だからテレサは、もう一度何か手伝えることがないかを聞いた。ノアはテレサの強い意志や姿勢を快く思え、言葉に甘えてお願いすることにした。それは洋服と包帯の変えだ。今着ていた服はノアの予備の服で、アリスにはまだ大きすぎるし、今つけていた包帯も膿で変色しているのだ。テレサは、ノアの頼みに真剣な表情で頷くとテキパキと準備を始めてくれた。
その間にアリスの体を洗ってやる。体を洗うためのスポンジが良いのかそれとも石鹸の質が良いのか、アリスの体からポロポロと汚れが落ちていく。泡だちの良さも段違いで、泡の塊にアリスは埋もれてキャッキャッと楽しそうにはしゃいでいた。ノアは目に入らないようにアリスの目を瞑らせてゆっくりとお湯でかけ流す。するとアリスのあれだけ臭っていた体も、今は石鹸のいい香りでいっぱいだ。浴槽に貼られたお湯はアリスには熱かったようで、ノアがかき混ぜて温度を下げるまで少し時間はかかった。だがその努力の甲斐があって、アリスは気持ち良さそうにお湯に体を沈めた。浴槽は広いため思う存分足を伸ばせる。ぷくぷくと湯の中からアリスは泡と一緒に気の抜けた声を漏らしていた。
「ほら、じっとして」
アリスの体や髪を丁寧に拭いてやり、水分を柔らかな真っ白の布に吸い取らせる。水分が残っていると帰りの架け橋で湯冷めしてしまうのだ。ノアはまず包帯でアリスの肌に包帯を巻いて、その上から服を着させてやる。テレサが持ってきてくれた白一色の洋服はシンプルなデザインだっだが十分すぎるほど生地はやわらかい。
きゅるる、とアリスのお腹が鳴ったのを聞いたテレサは食事処を使うようにノアに勧めた。往復する手間も無くなるしノアにとってはありがたいが、アリスの姿を周りに見せることが少しだけ不安ではあった。
「ごぉーは」
「わかったよ、すぐにご飯にしよう」
ご飯を覚えたアリスが指を咥えて要求するので、結局すぐに行くことにした。ただその様子をテレサは驚いたように見ていた。
「何で今の言葉がわかるんですか?」
「なんとなくですけどね」
「すご……」
あまりに驚いたのか、素で驚いているテレサを見てノアは笑った。アリスを席に座らせると周りの雑音が大きくなるのを感じる。罪人と化け物、その二人が来たらざわめくのも仕方がない。そのうえアリスの体、包帯からはみ出す醜い肌が皆の食欲の邪魔をしていた。だがノアはまるで聞こえていないように振る舞い、アリスの頭を撫でている。
「テレサさんも食べます? 僕作りますよ」
「え、いいんですか? というか作れるんですか?」
「ええ。料理の腕には自信があるんですよ」
テレサはここまで、自分が作る前提で話をしていた。だから食堂でご飯を食べることを勧めたのだ。だがそれをノアが作る気だったことに驚き思わず足を止めた。ノアがやっていることは守りびとの領域を遥かに超えている。この少女のために、ノアは雑用や風呂の世話だけでなく、食事から排便まで全て世話している。そしてそれに加えて騎士としての訓練を受けている筈。
「凄すぎる……」
そして料理の出来もテレサが作ったものより数倍美味しかった。というより見たこともない組み合わせの料理で、その未知の味には困惑するレベルだった。

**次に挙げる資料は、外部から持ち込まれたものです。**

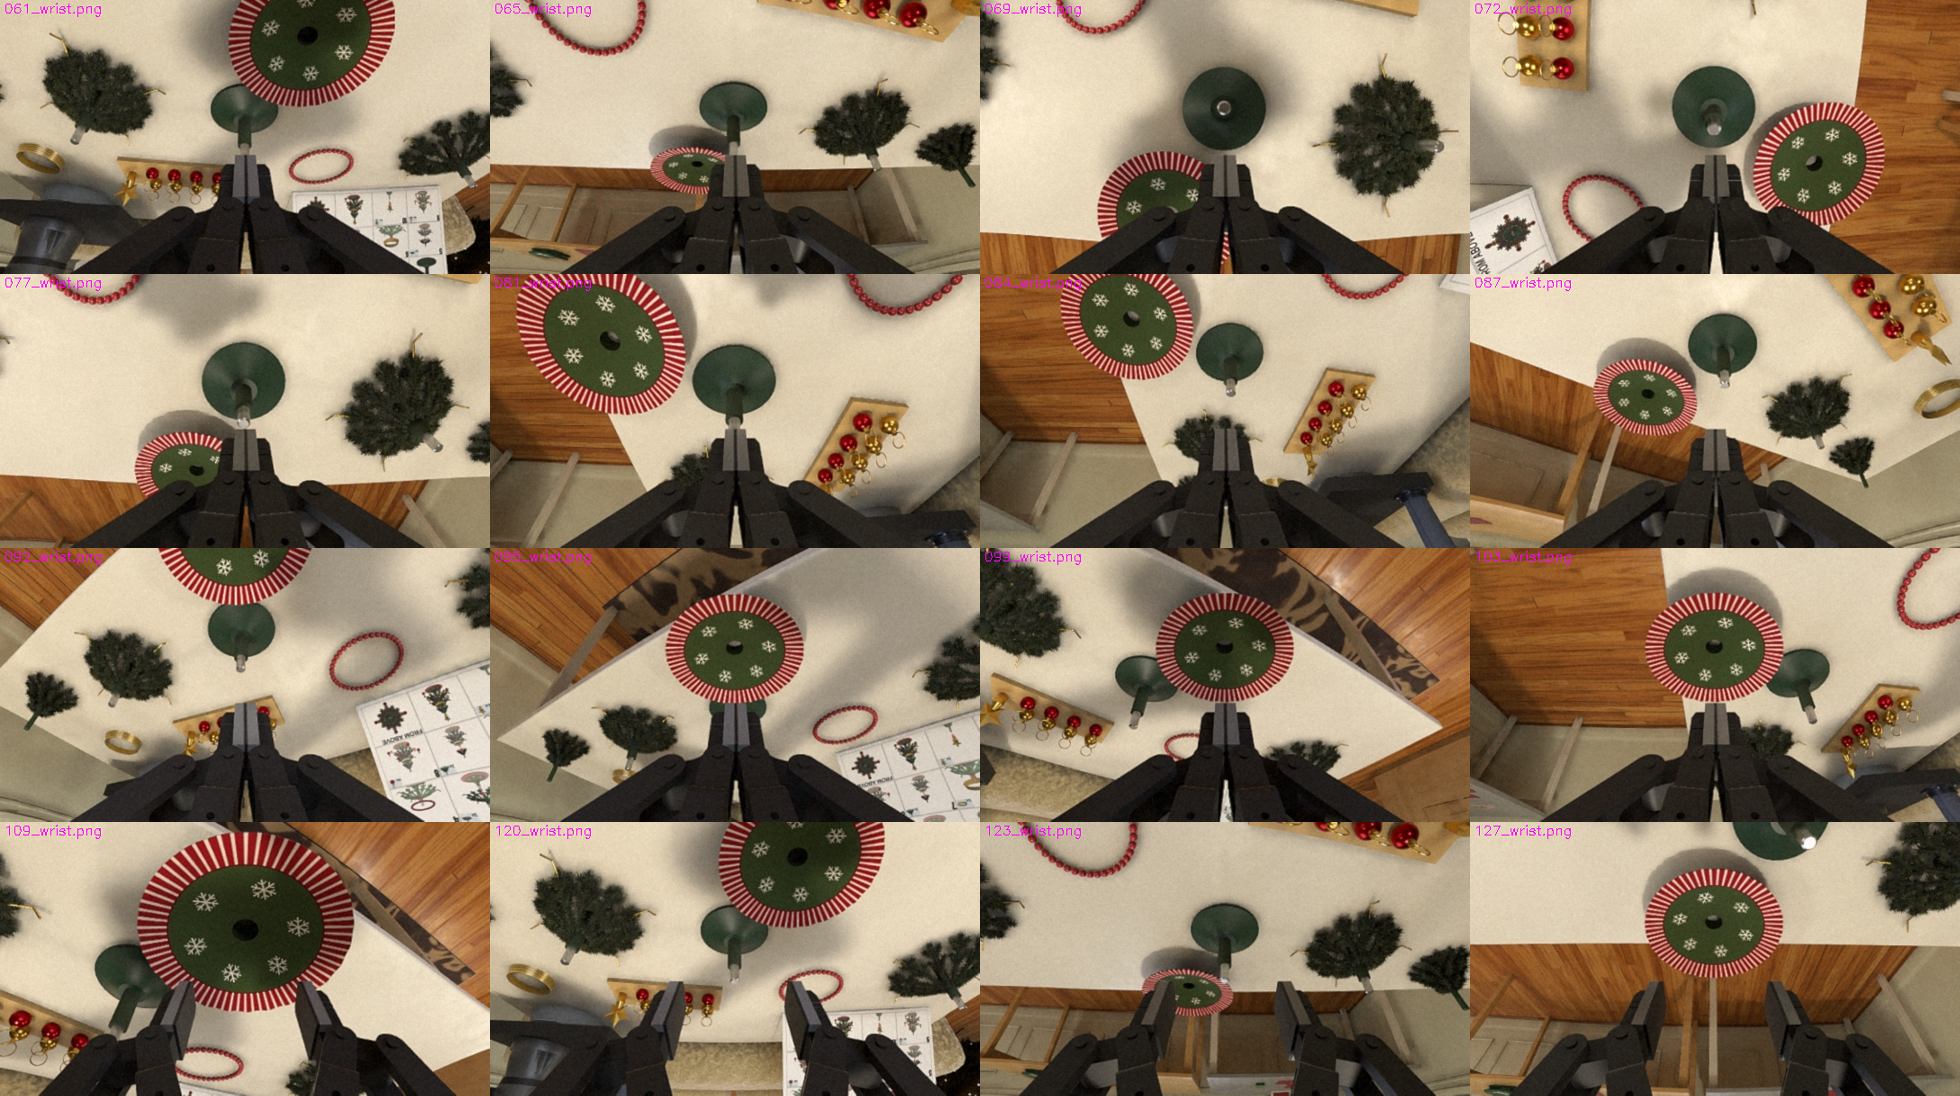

テレサとアリスがあまりにも美味しそうに食べるのを見て、周りはごくりとつばを飲み込んだ。アリスの食べ方は汚く、服を汚しかねないのでノアが一つ一つ口に運んでやっている。それが王族の姫のやることなのか、そんなことを言う余裕が無いほどに皆の視線は皿の上に集まっていた。
「皆さんも良かったら食べますか? よければ作りますよ。 厨房を使わせて貰ってますしね」
その言葉を待っていたと言わんばかりに表情を変える使用人達。だが表情を変えたのはテレサも同じことだった。あれだけ嫌味を言われ、酷い扱いをされているのに優しさを振りまくノアの行動が意外だったからだ。
(アリスの居場所を作ってやるには媚を売るしかない。 僕もいつまでもずっと一緒に居られるわけじゃない。 数人でも使用人達がアリスのことを受け入れてくれれば……)
そしてノアの策略にはまった使用人は半分程度だった。半分はやはり、受け入れがたいものがあるようだが、もう半分は料理の匂いにつられてアリスから離れた席に座った。ノアは出来るだけ愛想よくしながら料理を皆んなにふるまった。